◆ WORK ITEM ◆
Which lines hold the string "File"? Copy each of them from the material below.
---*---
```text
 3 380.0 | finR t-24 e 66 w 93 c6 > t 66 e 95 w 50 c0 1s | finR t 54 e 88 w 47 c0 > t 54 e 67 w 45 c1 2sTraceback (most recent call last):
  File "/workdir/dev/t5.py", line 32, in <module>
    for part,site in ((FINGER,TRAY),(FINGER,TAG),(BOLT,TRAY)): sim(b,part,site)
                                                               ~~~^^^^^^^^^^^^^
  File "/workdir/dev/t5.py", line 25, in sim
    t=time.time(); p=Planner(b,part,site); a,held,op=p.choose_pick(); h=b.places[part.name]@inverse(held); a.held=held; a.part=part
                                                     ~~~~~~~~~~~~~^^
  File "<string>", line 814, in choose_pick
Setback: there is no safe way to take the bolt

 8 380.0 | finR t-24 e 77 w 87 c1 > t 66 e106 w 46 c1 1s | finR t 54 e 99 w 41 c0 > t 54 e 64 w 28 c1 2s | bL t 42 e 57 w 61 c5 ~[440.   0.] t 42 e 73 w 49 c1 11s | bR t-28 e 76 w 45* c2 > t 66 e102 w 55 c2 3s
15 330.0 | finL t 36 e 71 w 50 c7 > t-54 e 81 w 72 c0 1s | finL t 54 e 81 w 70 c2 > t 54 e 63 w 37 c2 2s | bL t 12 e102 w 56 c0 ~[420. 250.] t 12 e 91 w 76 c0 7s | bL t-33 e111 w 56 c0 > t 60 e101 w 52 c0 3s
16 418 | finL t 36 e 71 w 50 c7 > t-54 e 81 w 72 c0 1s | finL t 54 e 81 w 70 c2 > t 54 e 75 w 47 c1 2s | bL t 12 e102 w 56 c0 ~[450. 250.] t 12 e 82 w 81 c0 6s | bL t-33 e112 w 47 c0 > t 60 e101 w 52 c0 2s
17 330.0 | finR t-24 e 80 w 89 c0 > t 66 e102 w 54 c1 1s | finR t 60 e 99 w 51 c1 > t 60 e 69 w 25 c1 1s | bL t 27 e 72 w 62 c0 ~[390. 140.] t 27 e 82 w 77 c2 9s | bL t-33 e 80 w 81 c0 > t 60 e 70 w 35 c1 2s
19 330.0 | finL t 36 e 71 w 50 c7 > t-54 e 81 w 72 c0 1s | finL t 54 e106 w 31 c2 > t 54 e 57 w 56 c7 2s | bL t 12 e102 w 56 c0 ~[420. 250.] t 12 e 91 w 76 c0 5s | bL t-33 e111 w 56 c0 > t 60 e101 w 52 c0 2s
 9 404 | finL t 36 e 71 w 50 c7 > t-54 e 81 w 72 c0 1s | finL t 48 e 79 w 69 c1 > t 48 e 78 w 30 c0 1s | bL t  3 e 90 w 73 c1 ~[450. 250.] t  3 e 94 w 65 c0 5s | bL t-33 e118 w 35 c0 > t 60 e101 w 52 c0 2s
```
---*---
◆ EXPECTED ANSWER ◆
  File "/workdir/dev/t5.py", line 32, in <module>
  File "/workdir/dev/t5.py", line 25, in sim
  File "<string>", line 814, in choose_pick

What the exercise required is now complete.